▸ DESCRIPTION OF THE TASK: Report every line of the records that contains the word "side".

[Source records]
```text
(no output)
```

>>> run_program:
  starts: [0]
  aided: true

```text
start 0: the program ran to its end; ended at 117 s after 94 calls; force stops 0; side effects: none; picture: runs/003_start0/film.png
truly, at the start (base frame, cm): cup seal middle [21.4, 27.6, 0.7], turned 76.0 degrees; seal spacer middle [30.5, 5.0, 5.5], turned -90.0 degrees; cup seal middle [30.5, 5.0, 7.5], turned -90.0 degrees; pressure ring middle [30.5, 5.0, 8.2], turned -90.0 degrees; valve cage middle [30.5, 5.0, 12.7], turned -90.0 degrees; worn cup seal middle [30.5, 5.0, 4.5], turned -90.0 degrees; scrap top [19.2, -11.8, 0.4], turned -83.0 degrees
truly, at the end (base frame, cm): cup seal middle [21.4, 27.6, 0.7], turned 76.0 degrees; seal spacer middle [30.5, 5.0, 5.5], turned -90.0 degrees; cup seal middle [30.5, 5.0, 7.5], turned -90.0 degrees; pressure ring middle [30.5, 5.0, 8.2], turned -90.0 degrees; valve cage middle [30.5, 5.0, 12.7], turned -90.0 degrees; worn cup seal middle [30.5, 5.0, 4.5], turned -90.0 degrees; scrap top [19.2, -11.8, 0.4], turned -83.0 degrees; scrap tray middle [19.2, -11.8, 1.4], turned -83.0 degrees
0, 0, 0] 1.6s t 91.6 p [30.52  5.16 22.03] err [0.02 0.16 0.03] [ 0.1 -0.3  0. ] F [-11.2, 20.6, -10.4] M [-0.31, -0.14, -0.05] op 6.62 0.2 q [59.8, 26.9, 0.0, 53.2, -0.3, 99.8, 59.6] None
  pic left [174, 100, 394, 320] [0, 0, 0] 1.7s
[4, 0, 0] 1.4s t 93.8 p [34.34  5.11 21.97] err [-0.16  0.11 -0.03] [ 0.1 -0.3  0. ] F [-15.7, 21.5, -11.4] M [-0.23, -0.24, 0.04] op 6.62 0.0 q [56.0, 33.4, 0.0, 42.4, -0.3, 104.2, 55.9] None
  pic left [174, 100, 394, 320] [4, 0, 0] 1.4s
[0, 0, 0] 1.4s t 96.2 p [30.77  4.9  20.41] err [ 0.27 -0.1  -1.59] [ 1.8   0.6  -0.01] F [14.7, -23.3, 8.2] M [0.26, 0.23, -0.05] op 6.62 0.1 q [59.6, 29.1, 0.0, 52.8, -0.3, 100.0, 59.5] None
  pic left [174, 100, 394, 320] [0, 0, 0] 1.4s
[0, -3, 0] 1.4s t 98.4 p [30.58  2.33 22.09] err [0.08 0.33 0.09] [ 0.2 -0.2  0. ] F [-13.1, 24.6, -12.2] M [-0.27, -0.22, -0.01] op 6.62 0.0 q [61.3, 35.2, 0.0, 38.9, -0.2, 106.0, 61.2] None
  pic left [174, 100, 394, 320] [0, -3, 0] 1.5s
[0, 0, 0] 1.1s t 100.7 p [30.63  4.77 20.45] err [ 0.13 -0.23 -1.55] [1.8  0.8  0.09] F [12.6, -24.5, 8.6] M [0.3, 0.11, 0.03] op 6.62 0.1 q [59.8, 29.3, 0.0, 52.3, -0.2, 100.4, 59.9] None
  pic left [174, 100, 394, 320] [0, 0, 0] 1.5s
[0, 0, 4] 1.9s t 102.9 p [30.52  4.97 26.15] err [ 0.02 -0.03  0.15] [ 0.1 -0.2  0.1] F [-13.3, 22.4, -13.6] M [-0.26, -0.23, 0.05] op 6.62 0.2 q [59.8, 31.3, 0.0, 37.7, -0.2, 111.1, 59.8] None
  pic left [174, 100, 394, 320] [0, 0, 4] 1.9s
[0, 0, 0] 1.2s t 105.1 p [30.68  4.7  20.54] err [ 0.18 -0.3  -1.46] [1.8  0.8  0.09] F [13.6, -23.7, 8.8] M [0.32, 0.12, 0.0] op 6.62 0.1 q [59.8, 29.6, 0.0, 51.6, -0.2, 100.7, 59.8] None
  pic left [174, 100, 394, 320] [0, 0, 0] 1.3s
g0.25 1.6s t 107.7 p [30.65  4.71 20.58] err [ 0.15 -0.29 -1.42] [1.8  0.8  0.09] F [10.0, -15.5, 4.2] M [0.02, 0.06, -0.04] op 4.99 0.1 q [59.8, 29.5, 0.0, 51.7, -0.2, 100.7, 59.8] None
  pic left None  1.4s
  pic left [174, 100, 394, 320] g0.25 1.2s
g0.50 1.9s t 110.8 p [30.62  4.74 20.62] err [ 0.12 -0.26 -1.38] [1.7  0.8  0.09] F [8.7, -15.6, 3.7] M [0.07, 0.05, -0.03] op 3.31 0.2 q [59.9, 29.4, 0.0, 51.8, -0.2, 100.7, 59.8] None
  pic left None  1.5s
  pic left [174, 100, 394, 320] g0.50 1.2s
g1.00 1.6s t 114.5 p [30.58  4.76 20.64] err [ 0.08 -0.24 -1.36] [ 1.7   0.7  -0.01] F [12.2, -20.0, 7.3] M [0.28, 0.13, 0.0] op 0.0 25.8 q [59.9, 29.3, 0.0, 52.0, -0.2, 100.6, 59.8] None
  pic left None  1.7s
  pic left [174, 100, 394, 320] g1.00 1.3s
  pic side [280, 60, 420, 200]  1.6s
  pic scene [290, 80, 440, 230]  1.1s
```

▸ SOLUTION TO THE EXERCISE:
start 0: the program ran to its end; ended at 117 s after 94 calls; force stops 0; side effects: none; picture: runs/003_start0/film.png
  pic side [280, 60, 420, 200]  1.6s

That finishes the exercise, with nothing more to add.